I don't remember the journey to this village. Only fragments—flashes of silver light cutting through darkness, the faint hum of power thrumming beneath my skin, and voices speaking in hushed urgency. Then, warmth. A steady heartbeat beneath my cheek, arms wrapped protectively around me.
The first face I truly remember was hers.
Mito Uzumaki.
Her hair was the color of autumn leaves, long and flowing like a river of fire. Her eyes, sharp yet kind, held a strength that needed no words. And when she looked at me, I felt something unfamiliar—something that settled deep in my chest like an anchor.
Safety.
"Konoha will be your home now," she had said, kneeling in front of me, her hands firm on my shoulders. "And I will be your mother."
I had only stared at her then, trying to understand what that meant. I had a mother. A father. A family that had sent me away. The memories of them were distant, like echoes of a life that no longer belonged to me.

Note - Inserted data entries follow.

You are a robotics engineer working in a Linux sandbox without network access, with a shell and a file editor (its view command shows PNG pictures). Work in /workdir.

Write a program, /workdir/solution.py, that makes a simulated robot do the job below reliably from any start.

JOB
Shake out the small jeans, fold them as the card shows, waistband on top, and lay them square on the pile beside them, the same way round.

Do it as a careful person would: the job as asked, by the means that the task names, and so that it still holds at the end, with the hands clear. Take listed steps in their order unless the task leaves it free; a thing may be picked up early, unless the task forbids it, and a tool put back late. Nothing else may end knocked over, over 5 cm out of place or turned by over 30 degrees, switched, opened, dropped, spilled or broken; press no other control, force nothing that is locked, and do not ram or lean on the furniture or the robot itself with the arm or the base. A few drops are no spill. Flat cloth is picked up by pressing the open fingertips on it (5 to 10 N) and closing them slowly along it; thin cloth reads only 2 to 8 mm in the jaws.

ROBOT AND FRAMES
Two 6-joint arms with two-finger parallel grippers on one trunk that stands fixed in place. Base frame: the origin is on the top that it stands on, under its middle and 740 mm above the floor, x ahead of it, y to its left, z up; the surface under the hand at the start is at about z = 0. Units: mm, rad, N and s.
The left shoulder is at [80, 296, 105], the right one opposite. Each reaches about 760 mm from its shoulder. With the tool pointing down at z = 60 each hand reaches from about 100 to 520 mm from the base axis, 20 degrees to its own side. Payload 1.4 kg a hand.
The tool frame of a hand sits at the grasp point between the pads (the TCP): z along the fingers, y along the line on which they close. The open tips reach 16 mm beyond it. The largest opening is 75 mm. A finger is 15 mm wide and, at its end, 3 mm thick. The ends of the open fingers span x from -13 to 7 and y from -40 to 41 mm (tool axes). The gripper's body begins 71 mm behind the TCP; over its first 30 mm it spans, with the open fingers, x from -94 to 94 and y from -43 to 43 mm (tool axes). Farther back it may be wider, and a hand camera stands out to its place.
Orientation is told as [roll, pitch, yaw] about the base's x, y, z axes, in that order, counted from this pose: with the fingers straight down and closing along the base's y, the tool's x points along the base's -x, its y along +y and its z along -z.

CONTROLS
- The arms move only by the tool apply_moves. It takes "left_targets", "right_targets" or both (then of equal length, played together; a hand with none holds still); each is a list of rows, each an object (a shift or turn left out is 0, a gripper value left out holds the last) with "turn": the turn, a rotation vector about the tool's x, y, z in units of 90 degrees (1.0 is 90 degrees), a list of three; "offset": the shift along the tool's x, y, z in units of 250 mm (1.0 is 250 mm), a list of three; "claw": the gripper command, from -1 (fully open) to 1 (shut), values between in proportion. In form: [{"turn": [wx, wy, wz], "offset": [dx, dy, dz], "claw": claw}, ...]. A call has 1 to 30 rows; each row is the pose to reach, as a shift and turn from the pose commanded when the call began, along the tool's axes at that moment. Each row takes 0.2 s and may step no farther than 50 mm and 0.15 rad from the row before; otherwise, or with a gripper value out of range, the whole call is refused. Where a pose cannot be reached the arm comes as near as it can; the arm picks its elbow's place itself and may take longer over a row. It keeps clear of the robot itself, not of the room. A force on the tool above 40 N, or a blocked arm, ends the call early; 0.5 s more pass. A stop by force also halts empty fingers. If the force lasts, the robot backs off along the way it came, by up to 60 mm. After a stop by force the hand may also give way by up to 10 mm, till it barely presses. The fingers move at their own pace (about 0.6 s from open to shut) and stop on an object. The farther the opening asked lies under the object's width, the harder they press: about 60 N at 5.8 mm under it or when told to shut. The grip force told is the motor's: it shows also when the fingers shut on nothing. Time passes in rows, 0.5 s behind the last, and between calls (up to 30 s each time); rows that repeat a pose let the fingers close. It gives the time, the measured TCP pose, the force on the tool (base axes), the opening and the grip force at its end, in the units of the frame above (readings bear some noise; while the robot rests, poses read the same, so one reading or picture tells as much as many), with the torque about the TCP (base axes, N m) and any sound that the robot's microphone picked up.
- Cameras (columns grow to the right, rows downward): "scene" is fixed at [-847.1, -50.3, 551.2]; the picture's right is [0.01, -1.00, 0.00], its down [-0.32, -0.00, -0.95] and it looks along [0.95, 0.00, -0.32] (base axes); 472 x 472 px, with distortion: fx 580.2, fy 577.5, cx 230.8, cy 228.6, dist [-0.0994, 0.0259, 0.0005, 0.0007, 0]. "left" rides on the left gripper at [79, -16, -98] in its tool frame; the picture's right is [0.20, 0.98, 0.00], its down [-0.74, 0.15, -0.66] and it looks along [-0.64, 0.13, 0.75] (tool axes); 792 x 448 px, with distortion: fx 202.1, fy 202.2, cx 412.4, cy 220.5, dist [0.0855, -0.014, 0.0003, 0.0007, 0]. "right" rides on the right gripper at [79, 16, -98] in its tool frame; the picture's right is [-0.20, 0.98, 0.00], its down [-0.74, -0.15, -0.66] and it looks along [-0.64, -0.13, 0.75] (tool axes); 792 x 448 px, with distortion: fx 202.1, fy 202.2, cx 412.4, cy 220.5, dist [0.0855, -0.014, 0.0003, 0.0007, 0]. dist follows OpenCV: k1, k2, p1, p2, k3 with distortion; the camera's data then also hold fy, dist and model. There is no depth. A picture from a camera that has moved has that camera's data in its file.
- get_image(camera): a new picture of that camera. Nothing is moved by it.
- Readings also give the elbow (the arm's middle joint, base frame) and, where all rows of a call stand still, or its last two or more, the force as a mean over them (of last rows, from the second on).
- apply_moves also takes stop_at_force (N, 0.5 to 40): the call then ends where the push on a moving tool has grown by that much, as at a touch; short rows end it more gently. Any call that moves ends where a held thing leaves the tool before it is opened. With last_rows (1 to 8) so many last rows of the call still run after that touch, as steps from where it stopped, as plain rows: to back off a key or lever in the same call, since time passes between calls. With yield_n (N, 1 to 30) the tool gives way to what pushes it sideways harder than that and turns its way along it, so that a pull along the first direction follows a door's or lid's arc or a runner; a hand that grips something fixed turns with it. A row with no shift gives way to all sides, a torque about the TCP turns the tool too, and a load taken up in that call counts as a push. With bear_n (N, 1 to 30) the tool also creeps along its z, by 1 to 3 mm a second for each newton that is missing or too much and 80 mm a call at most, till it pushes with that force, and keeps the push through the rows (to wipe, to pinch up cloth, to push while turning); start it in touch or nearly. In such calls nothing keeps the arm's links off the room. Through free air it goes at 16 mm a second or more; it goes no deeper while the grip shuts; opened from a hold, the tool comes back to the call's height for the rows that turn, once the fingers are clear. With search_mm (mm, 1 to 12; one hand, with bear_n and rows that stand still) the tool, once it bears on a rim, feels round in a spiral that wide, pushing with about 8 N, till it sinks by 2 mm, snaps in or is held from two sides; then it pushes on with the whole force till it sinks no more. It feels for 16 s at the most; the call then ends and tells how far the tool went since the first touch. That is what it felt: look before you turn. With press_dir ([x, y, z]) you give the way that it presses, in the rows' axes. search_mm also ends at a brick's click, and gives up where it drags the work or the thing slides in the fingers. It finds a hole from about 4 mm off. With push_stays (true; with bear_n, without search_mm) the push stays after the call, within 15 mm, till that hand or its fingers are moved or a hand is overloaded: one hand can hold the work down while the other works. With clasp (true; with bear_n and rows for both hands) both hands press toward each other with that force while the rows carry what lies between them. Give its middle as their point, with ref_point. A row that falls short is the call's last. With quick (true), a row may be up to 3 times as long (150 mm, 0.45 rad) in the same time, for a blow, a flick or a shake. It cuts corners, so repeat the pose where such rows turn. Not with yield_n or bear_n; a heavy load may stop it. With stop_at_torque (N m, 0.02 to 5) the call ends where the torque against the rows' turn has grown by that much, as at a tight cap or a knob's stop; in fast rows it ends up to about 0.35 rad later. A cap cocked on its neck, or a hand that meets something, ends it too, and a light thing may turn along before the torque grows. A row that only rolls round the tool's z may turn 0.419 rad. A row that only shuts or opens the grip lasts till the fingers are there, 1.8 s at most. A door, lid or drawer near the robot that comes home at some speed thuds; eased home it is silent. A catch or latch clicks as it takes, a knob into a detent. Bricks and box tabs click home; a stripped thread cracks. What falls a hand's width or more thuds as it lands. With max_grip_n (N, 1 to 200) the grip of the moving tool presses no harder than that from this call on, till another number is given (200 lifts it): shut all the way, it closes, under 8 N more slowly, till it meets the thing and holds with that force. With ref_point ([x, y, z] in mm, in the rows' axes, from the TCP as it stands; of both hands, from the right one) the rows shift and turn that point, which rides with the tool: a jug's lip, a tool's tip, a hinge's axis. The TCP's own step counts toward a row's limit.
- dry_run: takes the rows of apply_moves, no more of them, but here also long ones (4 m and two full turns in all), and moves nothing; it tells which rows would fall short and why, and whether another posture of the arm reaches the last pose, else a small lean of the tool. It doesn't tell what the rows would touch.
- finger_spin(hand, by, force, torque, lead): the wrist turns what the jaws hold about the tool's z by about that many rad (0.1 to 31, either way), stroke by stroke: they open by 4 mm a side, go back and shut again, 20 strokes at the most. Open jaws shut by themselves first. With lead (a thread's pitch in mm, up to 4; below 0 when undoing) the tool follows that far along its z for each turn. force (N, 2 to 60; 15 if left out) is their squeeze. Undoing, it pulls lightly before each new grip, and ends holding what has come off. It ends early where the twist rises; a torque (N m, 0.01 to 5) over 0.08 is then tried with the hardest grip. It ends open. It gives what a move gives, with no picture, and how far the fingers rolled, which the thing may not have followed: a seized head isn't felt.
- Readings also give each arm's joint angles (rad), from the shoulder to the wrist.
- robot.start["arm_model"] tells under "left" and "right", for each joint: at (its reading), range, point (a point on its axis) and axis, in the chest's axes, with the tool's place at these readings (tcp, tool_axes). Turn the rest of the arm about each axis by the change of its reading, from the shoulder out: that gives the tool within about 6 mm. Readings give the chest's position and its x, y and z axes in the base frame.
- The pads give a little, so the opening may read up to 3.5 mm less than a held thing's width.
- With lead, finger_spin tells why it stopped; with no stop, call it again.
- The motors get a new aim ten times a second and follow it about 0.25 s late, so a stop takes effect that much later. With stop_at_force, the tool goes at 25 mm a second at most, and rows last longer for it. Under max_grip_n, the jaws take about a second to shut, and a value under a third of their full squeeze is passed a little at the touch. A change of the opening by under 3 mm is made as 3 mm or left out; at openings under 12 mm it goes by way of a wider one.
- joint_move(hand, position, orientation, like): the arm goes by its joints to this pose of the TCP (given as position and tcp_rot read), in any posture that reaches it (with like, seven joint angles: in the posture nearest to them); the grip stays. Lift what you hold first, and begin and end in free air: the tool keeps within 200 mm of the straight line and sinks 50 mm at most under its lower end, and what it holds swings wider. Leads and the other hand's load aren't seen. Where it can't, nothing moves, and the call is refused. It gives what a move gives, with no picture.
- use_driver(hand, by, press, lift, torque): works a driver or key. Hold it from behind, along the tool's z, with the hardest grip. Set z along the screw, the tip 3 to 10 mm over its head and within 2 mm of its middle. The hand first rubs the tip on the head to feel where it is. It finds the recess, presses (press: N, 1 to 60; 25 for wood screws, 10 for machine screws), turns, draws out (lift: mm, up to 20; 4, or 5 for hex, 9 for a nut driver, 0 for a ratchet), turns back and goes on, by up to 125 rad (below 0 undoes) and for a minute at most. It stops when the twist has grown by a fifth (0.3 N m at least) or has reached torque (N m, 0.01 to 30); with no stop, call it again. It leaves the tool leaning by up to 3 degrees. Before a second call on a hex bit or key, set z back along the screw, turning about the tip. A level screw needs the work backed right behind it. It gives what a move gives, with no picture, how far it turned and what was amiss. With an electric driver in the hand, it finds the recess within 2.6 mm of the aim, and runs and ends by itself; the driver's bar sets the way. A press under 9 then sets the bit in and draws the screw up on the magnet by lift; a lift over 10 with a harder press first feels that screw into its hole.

But Mito's voice was steady. Certain.
So I nodded.
At first, life in Konoha was quiet. I was given no clan name, no formal title. I was simply a child under Mito's care, living in the grand yet secluded Senju compound. To the villagers, I was an outsider—an orphan taken in by the wife of the First Hokage. Some whispered, some speculated, but no one questioned Mito's decision.
She treated me as her own, but I knew, even then, that I was different.
My body carried a weight that the other children did not. Chakra coiled within me like a living thing, shifting, restless, unnatural in its vastness. My instincts were too sharp, my awareness too keen. I learned to watch, to listen, to blend in without revealing too much.
The Hyūga were the first to notice.
"He has the look," I overheard one of them murmur during a clan gathering. "Pale skin. Those eyes. He must be a Hyūga half-blood."
A part of me wanted to correct them.
Another part knew better.
I belonged to no clan. No village. My true heritage was something no one could begin to comprehend. If they wished to believe I was one of them, then so be it.
The misunderstanding suited me just fine.